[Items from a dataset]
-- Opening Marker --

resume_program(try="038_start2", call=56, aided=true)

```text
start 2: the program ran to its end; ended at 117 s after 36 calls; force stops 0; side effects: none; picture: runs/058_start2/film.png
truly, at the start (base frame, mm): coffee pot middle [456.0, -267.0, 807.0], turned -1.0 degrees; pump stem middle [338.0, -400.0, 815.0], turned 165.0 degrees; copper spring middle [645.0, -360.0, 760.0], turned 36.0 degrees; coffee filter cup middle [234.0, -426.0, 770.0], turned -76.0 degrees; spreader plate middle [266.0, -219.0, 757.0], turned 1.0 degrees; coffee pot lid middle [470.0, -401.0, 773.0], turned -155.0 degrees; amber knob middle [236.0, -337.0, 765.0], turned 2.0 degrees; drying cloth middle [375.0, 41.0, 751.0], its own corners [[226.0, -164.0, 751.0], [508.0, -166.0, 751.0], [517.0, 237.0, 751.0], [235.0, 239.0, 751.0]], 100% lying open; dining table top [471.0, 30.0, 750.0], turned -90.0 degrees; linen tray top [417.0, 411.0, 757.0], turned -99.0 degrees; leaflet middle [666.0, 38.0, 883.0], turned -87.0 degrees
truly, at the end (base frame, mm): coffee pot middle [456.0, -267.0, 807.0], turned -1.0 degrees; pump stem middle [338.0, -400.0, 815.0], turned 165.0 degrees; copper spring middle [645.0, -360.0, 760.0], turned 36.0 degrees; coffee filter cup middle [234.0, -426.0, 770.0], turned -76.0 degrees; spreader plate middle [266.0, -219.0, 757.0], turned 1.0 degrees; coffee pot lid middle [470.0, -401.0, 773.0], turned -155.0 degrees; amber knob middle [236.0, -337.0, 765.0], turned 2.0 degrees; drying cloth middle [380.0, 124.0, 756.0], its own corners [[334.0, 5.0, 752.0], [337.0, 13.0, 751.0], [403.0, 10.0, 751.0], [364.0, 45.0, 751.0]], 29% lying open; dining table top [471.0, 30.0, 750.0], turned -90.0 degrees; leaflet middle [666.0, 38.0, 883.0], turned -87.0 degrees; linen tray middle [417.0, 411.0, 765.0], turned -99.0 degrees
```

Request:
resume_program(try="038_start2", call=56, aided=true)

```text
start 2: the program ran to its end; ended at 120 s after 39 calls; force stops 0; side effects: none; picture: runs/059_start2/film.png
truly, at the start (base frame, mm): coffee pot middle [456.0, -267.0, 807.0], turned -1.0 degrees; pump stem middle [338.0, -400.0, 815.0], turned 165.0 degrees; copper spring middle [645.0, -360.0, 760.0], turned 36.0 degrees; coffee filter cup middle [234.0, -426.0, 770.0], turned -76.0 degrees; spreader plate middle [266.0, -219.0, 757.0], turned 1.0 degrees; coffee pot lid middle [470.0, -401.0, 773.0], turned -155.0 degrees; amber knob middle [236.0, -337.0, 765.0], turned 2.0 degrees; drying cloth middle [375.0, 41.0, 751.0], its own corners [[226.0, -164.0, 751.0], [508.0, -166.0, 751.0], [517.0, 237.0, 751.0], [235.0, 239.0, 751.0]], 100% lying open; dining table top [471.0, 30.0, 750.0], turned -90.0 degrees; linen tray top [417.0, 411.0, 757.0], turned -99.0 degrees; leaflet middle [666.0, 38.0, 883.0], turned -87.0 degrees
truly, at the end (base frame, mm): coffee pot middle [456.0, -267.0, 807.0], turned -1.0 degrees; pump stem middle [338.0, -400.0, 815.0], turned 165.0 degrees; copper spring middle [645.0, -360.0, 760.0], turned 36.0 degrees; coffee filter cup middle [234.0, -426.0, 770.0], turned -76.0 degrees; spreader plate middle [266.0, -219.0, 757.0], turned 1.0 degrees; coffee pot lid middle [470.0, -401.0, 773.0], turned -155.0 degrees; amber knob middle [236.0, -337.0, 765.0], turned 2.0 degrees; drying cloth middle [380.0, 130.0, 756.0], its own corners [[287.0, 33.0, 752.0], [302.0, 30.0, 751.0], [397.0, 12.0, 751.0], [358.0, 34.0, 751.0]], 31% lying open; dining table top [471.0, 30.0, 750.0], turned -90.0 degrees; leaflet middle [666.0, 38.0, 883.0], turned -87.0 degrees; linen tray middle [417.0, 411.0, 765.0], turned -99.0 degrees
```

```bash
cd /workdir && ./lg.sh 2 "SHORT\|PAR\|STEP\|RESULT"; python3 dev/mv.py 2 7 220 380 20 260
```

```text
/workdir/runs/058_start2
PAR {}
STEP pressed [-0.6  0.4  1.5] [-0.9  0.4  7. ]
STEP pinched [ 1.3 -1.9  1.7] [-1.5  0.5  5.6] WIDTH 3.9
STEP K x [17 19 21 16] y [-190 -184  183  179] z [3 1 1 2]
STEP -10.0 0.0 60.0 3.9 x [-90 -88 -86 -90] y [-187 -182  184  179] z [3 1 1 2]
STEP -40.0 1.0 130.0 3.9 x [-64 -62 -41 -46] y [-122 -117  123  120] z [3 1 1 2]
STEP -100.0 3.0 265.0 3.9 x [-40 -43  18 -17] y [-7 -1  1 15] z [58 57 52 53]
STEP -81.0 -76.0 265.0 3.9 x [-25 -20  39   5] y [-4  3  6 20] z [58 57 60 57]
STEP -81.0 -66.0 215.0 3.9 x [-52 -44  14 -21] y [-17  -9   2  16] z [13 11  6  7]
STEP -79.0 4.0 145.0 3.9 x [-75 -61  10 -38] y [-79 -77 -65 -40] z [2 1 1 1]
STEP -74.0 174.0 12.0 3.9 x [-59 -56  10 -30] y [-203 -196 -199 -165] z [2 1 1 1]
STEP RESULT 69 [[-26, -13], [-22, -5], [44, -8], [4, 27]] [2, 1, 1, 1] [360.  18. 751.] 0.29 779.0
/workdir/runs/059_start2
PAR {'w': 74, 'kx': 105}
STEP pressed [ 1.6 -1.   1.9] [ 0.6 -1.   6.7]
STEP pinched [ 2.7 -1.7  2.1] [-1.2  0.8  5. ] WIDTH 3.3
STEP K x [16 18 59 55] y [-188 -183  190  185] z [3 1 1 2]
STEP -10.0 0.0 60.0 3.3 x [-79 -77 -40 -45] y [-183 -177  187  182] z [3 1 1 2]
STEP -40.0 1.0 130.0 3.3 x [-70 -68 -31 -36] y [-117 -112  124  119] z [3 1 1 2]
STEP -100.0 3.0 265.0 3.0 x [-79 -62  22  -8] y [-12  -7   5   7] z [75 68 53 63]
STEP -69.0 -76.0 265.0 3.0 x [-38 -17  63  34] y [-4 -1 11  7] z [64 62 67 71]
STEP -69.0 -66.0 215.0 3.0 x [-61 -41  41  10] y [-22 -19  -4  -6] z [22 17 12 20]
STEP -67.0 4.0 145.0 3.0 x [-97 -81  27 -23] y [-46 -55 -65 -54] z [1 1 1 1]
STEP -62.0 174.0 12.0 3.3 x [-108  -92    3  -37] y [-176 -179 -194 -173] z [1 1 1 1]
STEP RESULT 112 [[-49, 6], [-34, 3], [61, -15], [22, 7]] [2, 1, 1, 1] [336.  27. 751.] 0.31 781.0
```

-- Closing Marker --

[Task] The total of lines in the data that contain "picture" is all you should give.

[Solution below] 2